Goodness.   Just remembering that makes my head sweat.


I am so serious that God kept us sane in the insanity!  Writing names on wood pencils in ant-sized print...times 34 pencils.  If I've ever had a moment of near losing my mind while here, that was a contender.


We are so excited to be in Margate and I promise there is much more to share beyond the humidity and the bathroom success stories and failures of our family members. Which, that statement sets the bar so low, you should be ecstatic when I tell you about the roach I killed the other night.

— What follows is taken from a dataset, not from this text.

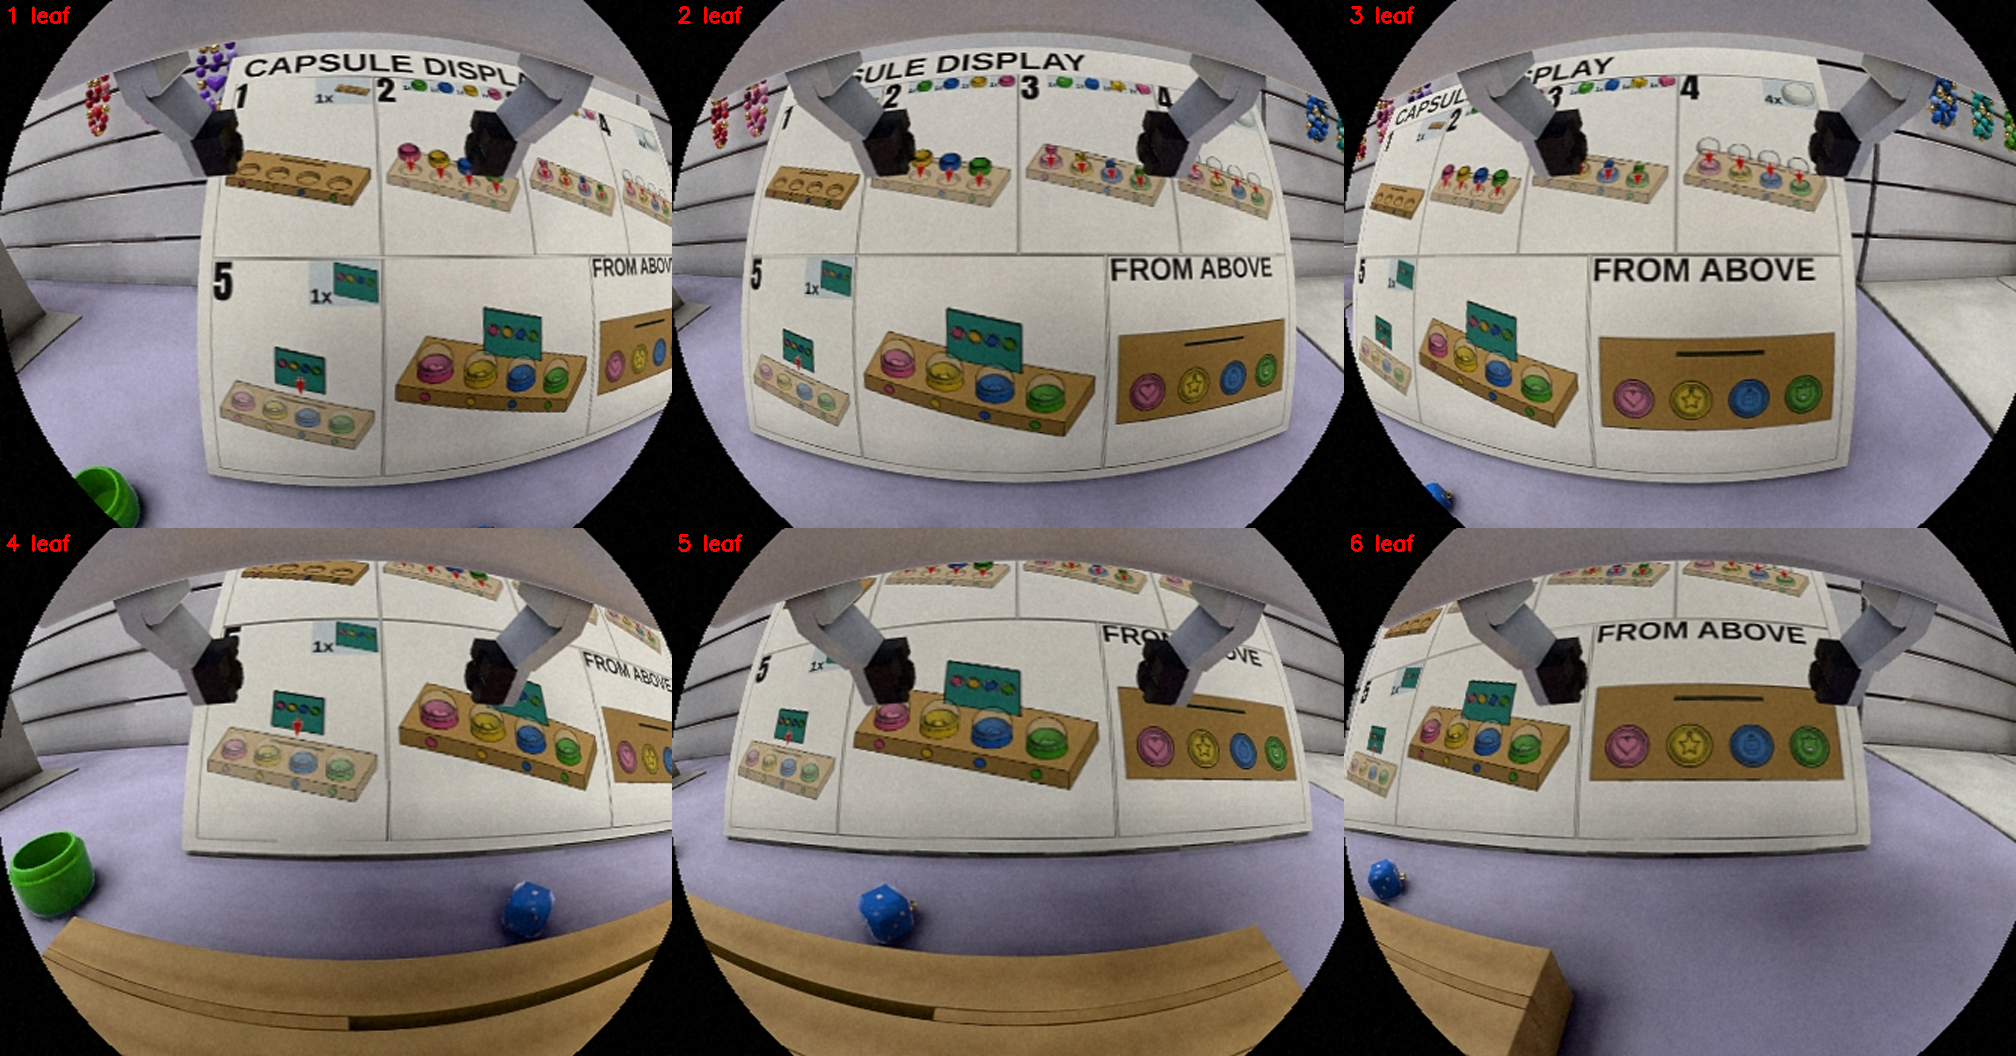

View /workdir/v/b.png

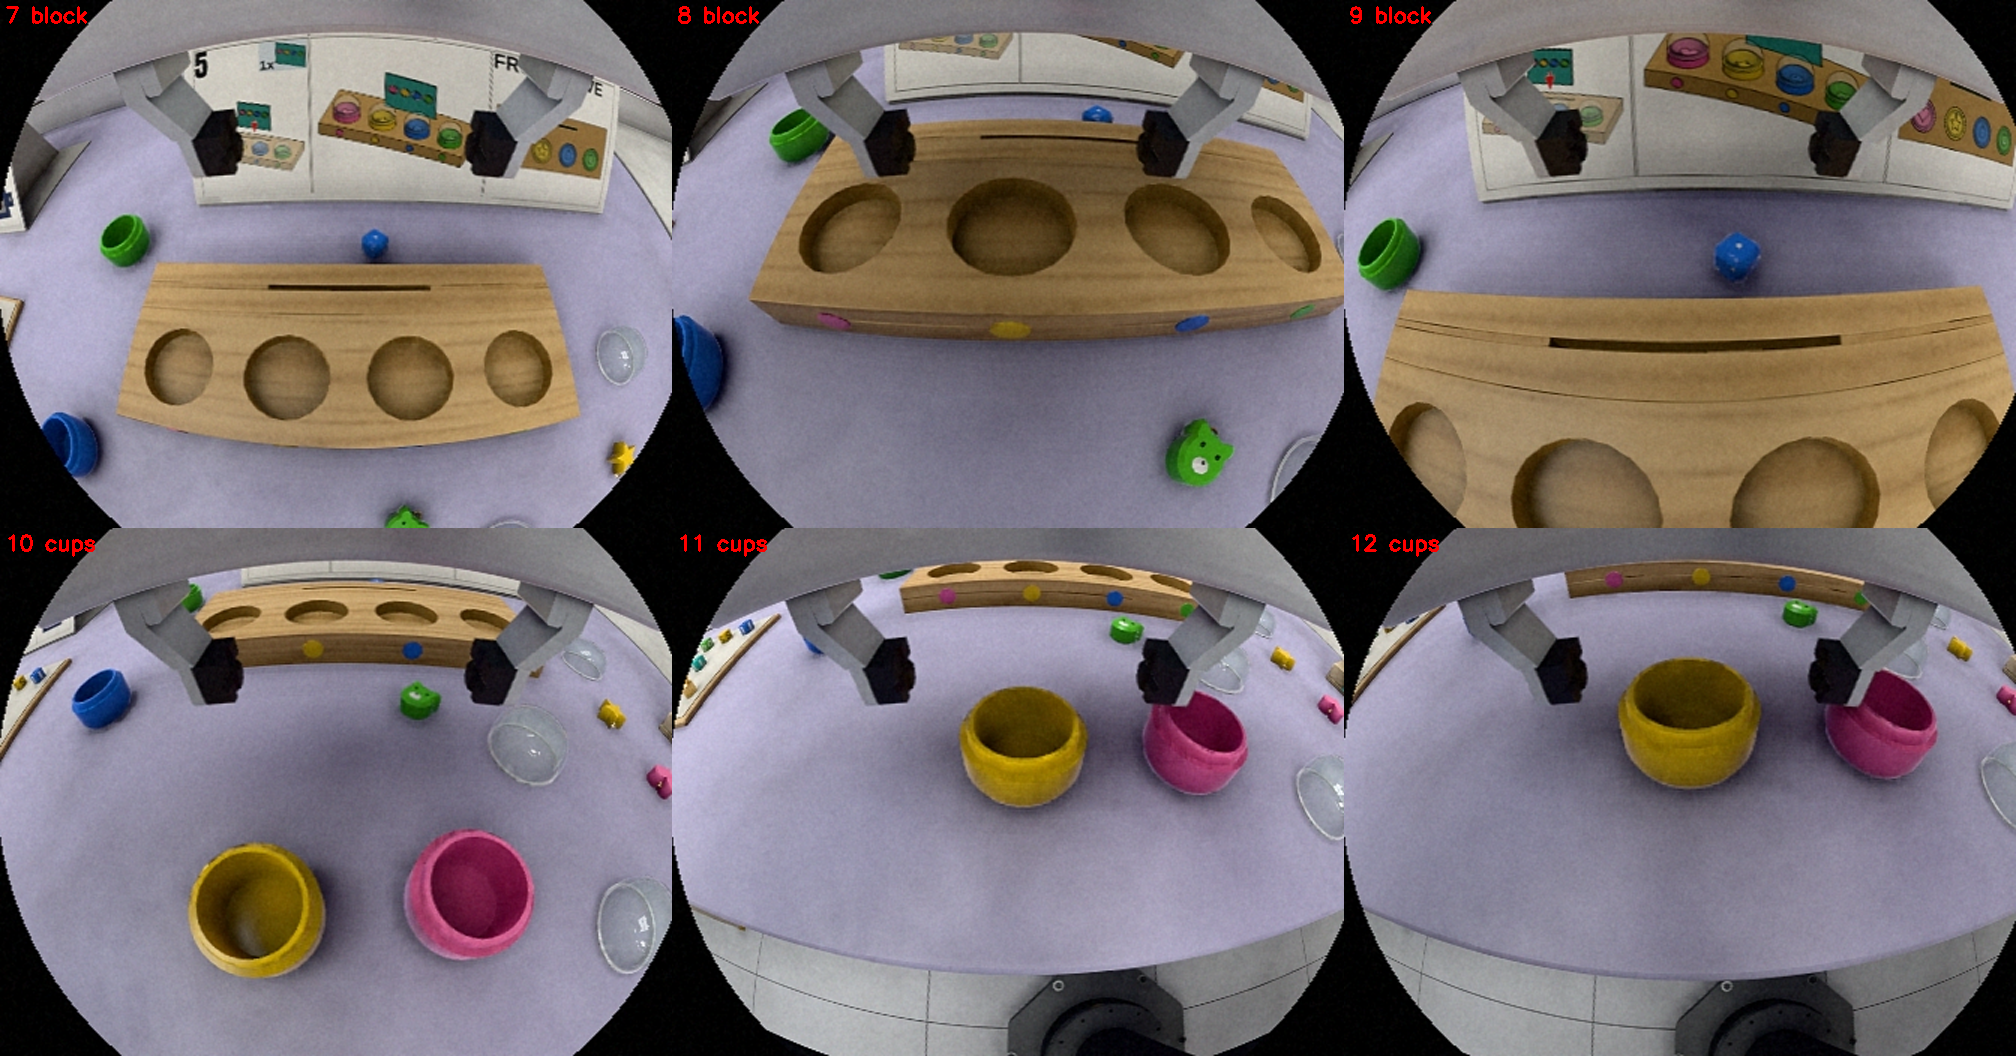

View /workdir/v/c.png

Just let it be known, not everything is bigger in Texas.


Somebody please come take me back to Texas.


I kid, of course!  We miss our J-Life family and the gorgeous farm but we have fallen head over heels with the new ministry God brought us to and I can see myself maybe learning to love the ocean. Idk. For me, oceans have always meant sharks, salt water that makes you sticky and sand that makes its way into "crevices"  and is so far gone, recovery is unlikely and you may as well say a eulogy for it.


Anyway. The bottom line is, if they sometimes film Shark Week in our waters, I say the sharks can have our waters. We will keep playing on the sand that we are eulogizing.  

Some people take their family to the beach to play in the ocean. We take our family to the beach to stay on the beach. 

As for what life on the coast looks like for us, we will share details in coming days.  Living in a town instead of the farm provides us much more opportunity to develop even more relationships and we are extremely thrilled about the work God's given us!

Praises

- the transition could not have gone smoother
- we love our landlady and her family
- the boys are settling into their new school and making friends
- God's affirmation in our move
- gift of being able to jump right into ministries that fit our passions
- we haven't seen any sharks yet
- they have monkeys here
- deodorant and cold showers, even if the water is brown

Prayers

- protection...living in a town means we have to be more aware
- wisdom as we begin discipling the youth leaders 
- provision of sports camp counselors for our June camp.  We are praying for 24 counselors and have about 8 confirmed. Please let us know if you know college age-ish fun people with a heart for youth and missions. Athletic background is a plus as it's a sports camp but that is not the highest priority. 
- God's guidance as Kenneth and Teri Ussery lead a team here in June.  We are soooooo excited about hosting a team from our church!  Pray for God to build the team with skill sets we need...making kids feel special, compassion for the hurting and light construction experience.